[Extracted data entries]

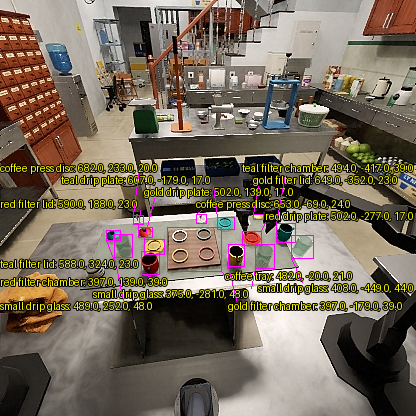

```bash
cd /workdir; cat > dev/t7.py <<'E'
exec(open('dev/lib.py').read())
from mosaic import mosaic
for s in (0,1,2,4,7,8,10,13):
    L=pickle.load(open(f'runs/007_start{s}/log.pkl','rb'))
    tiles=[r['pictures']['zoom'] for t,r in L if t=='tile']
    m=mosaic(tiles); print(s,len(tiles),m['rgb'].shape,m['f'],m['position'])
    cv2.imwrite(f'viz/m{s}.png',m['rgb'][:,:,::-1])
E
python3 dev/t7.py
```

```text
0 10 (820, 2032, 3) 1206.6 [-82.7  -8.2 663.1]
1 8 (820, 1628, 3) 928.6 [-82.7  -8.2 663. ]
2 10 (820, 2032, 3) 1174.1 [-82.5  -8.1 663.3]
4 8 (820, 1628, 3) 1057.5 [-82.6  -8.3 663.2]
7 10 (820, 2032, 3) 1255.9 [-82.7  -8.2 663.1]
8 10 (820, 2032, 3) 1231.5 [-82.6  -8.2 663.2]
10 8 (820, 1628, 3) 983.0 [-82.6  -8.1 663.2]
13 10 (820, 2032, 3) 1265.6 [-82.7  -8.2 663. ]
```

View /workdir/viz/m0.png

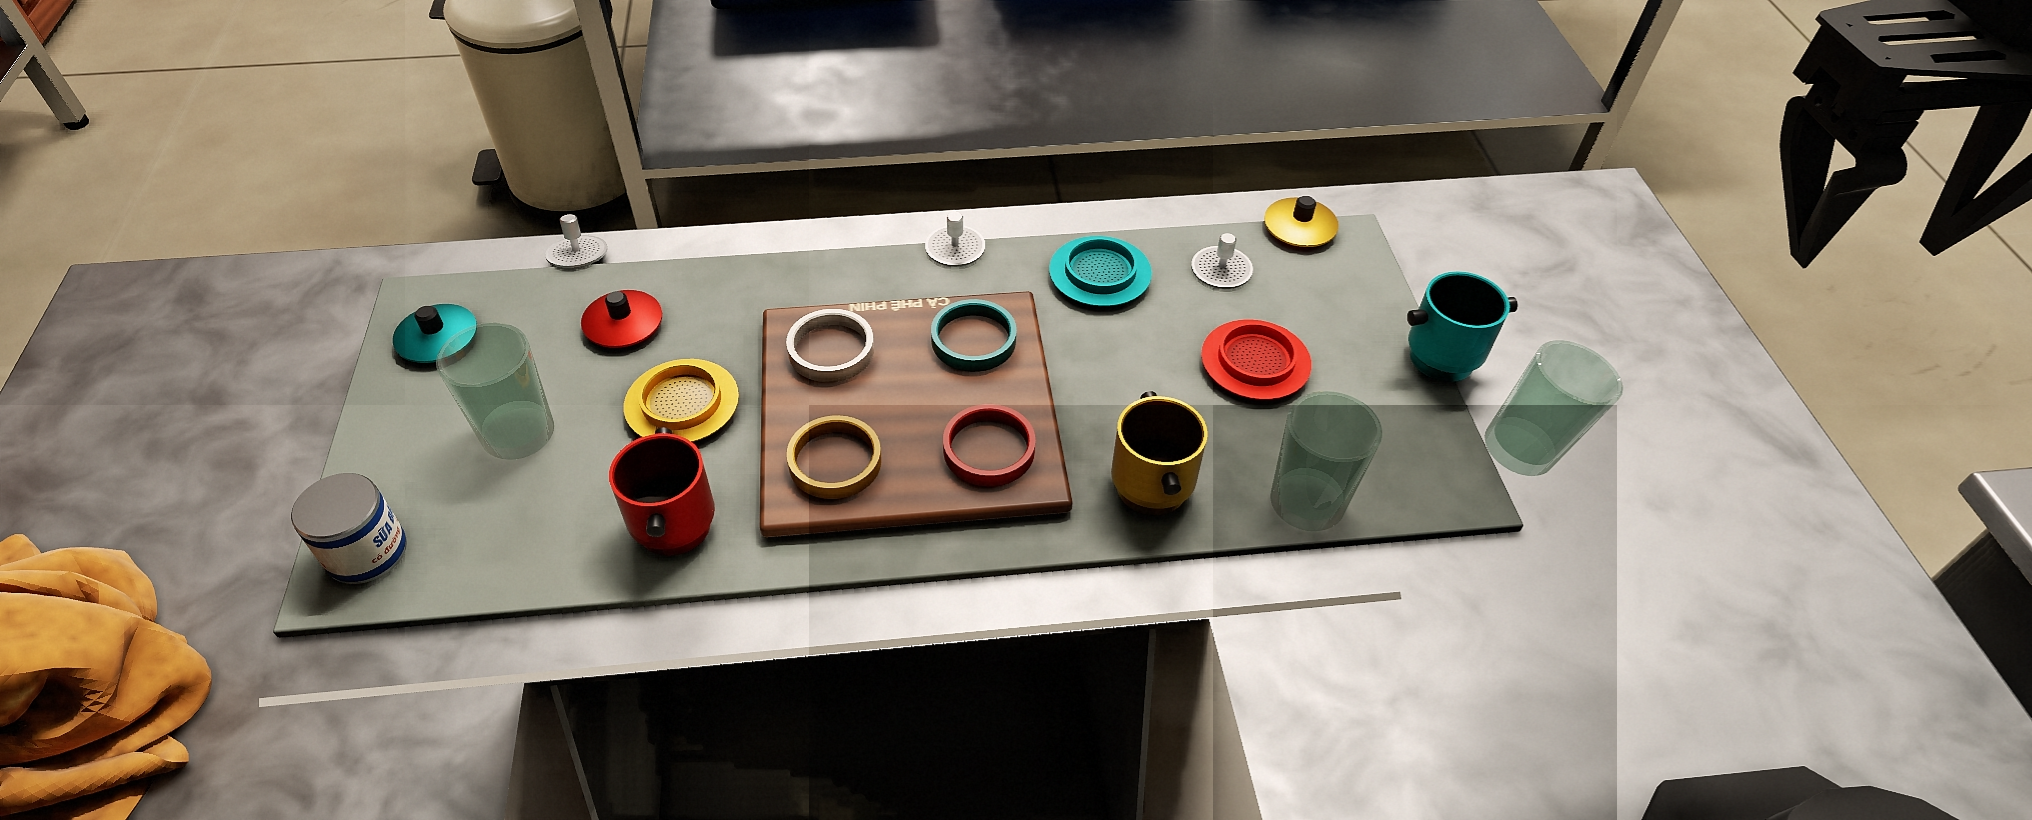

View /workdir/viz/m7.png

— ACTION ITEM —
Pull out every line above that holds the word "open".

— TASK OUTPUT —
exec(open('dev/lib.py').read())
    L=pickle.load(open(f'runs/007_start{s}/log.pkl','rb'))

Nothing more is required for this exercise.